4月28日、イギリス紙デイリー・テレグラフとオーストラリアの「7NEWS」などはイギリス、アメリカおよびオーストラリア、カナダ、ニュージーランドの5ヶ国から構成する所謂「ファイブ・アイズ」が中国武漢ウイルス研究所の石正麗氏と周鵬氏に対するを調査を進めていると報じました。
報道によると、石氏と周氏は過去、オーストラリア連邦科学産業研究機構(CSIRO)でコウモリの研究を行っていたそうです。

石正麗氏は2006年にCSIROの管轄下のオーストラリア疾病予防センター(ACDP)で「SARSウイルスとコウモリの関係」について、3ヶ月の研究活動を行い、周鵬氏は2011~14年まで同じくACDPで研究を行い、博士号を取得しています。

4月28日、サイモン・バーミンガム貿易相は、オーストラリアの公共放送「ABCラジオ・ナショナル」に対し、ファイブ・アイズによる石氏らへの捜査活動について、把握していないとする一方、武漢ウイルスの起源について「大流行の再発生を防ぐために、透明性のある調査を行わなければならない」と強調。更に、マリス・ペイン外相は4月19日に、武漢ウイルスをめぐる中国当局の初動対応に関して、WHOを抜きにした「独立調査」を行うべきだと提言し、オーストラアリアのスコット・モリソン首相は、WHOの加盟国に対して、国際独立調査を支持するよう呼びかけています。


6.石正麗亡命の噂


そんな中、渦中の石正麗氏が、家族と共にフランスのアメリカ大使館に亡命していたとの噂がネットで流れています。石正麗氏は1000近くもの極秘書類を持って保護を要請。石正麗氏は財産、資料とともに守られ、オーストラリアに送られたとし、彼女が齎した情報についてはフランスとアメリカで共有されるようです。

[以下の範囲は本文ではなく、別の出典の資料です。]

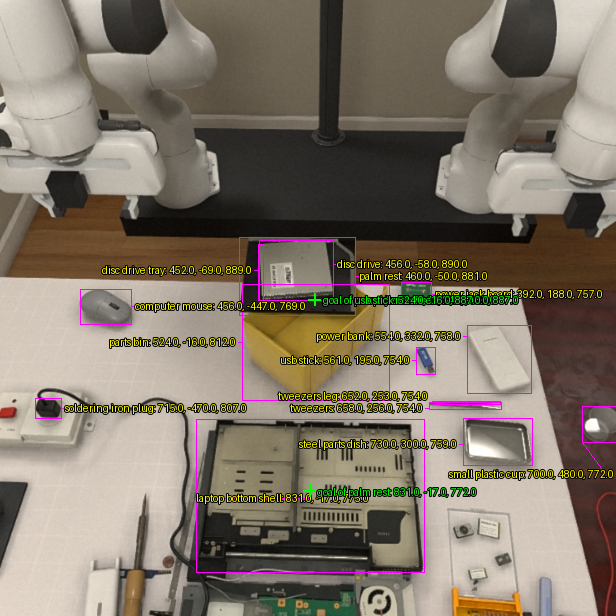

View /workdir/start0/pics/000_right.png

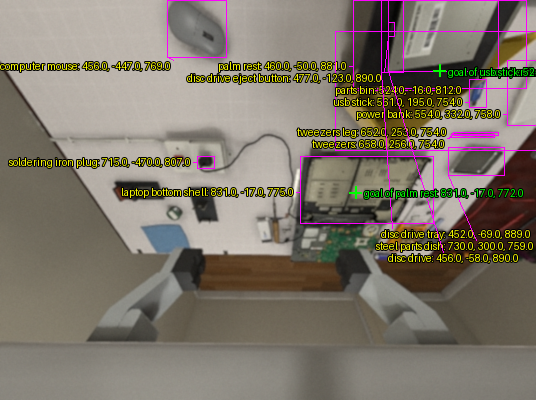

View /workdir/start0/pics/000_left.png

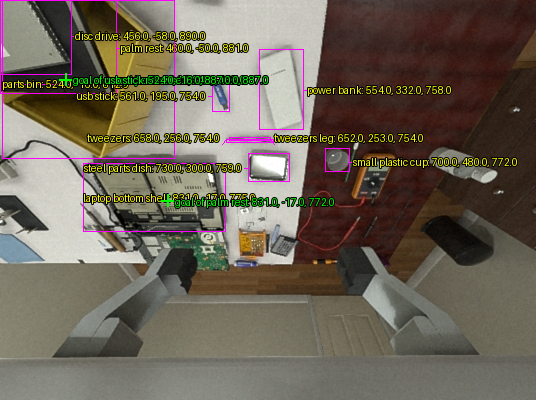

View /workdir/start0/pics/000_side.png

もっとも、亡命したという情報については、石正麗氏本人が否定したとFOXニュースが報道していて、現時点では噂の域を出ていません。

石正麗氏については、2月16日のエントリー「石正麗、誰でも騙されると思うなよ」で取り上げたことがありますけれども、同僚の研究員から、石正麗氏が過去やった実験を暴露・告発される事態となっています。

もし、石正麗氏が本当に1000部もの極秘書類を持って亡命したのが事実であるならば、中国にとってその衝撃は計り知れません。

トランプ大統領が出すといった決定的な証拠と合わせて、注視したいと思います。